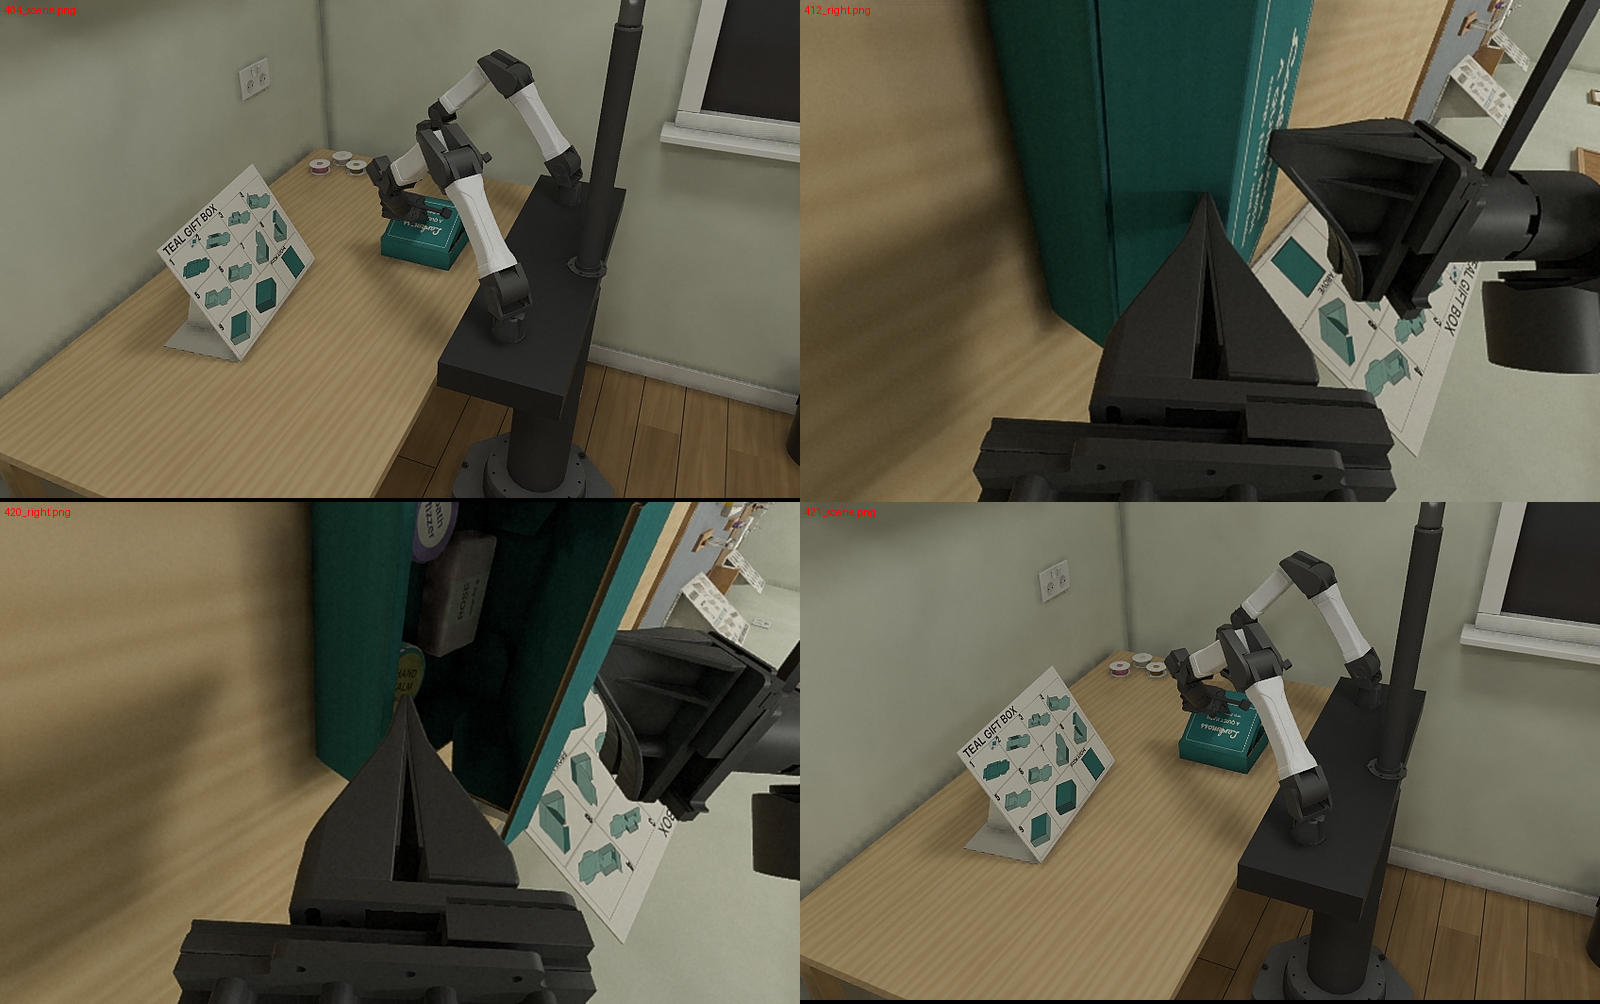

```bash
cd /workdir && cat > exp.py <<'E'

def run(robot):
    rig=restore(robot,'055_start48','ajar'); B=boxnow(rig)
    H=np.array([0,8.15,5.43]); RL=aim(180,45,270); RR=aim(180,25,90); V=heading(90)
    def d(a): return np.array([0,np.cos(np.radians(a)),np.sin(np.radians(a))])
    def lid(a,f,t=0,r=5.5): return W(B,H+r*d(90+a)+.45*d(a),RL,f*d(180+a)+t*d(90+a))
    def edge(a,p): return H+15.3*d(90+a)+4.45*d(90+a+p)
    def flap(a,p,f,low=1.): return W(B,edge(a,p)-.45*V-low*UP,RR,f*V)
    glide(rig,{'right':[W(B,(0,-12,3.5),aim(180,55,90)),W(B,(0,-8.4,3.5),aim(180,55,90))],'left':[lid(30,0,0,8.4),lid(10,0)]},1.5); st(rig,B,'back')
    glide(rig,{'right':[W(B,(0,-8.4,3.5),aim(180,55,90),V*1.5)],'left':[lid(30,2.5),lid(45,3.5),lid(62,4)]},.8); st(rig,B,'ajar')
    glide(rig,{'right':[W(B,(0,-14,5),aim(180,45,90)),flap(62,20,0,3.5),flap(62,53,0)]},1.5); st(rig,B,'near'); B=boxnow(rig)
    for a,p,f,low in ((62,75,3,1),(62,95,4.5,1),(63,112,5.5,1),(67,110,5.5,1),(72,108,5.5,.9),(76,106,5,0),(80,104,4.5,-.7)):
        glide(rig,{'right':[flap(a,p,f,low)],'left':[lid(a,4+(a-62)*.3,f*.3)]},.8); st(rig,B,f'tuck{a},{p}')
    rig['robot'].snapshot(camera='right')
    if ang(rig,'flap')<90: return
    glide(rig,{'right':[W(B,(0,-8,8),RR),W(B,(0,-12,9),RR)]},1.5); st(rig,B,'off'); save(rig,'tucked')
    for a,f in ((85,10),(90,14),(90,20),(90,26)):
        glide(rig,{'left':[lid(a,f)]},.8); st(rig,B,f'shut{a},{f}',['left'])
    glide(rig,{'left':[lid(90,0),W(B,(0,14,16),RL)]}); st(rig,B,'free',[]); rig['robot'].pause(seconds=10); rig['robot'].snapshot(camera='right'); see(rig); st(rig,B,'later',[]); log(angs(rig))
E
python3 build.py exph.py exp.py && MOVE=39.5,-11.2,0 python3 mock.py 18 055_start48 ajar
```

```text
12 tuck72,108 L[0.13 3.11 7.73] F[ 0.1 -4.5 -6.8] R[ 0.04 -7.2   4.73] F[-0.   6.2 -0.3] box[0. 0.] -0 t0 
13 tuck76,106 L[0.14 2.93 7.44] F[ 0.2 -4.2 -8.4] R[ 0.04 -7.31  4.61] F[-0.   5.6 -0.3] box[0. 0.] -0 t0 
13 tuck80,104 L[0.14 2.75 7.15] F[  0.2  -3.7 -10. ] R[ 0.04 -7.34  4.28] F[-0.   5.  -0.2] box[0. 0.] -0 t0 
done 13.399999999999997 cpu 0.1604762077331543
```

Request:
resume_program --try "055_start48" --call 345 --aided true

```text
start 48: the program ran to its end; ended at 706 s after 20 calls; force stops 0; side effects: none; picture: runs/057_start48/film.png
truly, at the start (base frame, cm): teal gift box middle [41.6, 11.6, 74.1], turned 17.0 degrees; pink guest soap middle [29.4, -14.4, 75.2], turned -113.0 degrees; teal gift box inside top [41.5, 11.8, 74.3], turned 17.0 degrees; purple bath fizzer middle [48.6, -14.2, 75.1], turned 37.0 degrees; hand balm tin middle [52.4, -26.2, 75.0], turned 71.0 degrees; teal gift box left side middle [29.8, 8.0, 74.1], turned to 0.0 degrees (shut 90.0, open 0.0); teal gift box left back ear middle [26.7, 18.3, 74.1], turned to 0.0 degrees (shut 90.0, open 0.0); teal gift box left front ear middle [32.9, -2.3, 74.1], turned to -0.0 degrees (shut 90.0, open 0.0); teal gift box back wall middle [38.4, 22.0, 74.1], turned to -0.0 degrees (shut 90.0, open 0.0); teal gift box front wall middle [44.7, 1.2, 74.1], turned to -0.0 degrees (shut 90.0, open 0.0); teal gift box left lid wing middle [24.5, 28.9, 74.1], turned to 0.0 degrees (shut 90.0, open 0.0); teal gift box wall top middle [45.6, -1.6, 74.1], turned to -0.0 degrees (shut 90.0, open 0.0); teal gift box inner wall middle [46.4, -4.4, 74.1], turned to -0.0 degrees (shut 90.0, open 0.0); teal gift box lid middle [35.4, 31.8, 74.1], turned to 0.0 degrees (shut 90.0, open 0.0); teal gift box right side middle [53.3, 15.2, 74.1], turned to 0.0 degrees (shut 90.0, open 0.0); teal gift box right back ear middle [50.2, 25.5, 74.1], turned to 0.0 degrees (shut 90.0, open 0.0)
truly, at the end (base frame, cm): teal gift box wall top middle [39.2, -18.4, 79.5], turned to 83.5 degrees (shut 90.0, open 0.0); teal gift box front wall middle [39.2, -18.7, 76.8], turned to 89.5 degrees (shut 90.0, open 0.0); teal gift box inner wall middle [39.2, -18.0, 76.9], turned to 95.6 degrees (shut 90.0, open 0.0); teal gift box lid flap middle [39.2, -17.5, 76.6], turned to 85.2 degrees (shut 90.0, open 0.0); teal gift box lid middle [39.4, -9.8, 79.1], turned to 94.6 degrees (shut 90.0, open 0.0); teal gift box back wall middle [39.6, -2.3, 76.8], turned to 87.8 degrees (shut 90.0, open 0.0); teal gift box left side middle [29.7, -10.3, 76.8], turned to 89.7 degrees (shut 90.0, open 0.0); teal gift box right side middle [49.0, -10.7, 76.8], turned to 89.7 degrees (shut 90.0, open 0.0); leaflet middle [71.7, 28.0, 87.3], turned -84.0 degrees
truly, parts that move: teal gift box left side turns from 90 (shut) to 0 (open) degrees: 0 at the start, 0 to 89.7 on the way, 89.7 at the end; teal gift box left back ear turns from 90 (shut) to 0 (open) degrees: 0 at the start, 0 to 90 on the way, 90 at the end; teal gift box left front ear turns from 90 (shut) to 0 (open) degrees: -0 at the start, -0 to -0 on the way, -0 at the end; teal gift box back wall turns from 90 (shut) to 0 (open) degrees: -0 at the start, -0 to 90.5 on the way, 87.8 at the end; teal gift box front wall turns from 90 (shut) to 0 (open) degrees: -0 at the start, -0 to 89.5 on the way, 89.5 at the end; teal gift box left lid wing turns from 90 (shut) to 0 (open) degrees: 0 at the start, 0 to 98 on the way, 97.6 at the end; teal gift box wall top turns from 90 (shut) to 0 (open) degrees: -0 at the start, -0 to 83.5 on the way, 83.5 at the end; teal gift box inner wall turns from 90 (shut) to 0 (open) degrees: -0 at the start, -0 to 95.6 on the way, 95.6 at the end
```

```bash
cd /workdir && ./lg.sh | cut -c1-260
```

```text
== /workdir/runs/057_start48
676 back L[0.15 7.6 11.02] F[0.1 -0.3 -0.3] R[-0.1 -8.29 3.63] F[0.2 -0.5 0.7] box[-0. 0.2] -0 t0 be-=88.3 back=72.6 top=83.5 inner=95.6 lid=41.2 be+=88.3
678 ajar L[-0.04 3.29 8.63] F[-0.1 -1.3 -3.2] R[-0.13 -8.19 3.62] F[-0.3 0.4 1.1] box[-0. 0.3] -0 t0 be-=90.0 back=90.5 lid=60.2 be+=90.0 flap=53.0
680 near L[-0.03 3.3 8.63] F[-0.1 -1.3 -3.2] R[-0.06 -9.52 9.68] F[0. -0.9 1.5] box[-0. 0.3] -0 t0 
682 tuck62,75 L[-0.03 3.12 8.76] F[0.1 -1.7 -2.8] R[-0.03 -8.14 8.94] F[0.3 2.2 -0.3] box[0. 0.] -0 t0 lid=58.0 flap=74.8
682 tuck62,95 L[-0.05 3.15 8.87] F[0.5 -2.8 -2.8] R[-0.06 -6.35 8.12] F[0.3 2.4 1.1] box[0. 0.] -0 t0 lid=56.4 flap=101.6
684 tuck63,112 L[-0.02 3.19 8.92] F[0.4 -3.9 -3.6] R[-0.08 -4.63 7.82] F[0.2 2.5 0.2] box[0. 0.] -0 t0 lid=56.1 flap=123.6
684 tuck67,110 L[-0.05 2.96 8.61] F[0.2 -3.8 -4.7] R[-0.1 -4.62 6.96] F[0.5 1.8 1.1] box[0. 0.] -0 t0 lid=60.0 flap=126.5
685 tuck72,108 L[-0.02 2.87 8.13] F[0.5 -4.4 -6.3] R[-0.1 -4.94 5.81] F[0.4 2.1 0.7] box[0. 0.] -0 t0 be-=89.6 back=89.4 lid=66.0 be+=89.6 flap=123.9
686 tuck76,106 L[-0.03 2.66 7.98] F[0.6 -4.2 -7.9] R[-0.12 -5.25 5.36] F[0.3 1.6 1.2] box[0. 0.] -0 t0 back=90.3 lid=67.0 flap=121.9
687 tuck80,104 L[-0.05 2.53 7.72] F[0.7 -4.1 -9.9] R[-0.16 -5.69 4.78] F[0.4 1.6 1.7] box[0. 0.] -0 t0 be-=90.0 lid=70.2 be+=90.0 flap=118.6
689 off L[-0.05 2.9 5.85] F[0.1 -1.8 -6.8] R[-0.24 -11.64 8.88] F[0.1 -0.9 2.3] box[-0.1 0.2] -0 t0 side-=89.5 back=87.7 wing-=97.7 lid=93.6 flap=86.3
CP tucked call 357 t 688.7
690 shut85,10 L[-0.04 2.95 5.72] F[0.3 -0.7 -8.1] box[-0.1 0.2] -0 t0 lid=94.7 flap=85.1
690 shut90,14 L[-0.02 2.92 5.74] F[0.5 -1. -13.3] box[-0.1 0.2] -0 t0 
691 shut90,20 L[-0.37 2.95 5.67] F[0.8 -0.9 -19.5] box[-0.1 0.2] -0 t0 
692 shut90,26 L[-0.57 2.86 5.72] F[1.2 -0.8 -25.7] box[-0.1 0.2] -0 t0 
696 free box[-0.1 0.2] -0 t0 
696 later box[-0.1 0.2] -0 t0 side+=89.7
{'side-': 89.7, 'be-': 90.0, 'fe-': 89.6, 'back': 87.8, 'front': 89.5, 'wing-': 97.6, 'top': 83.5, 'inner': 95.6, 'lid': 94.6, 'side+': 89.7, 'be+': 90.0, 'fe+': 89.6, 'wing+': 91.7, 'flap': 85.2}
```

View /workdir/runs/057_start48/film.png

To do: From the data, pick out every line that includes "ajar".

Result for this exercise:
    rig=restore(robot,'055_start48','ajar'); B=boxnow(rig)
    glide(rig,{'right':[W(B,(0,-8.4,3.5),aim(180,55,90),V*1.5)],'left':[lid(30,2.5),lid(45,3.5),lid(62,4)]},.8); st(rig,B,'ajar')
python3 build.py exph.py exp.py && MOVE=39.5,-11.2,0 python3 mock.py 18 055_start48 ajar
678 ajar L[-0.04 3.29 8.63] F[-0.1 -1.3 -3.2] R[-0.13 -8.19 3.62] F[-0.3 0.4 1.1] box[-0. 0.3] -0 t0 be-=90.0 back=90.5 lid=60.2 be+=90.0 flap=53.0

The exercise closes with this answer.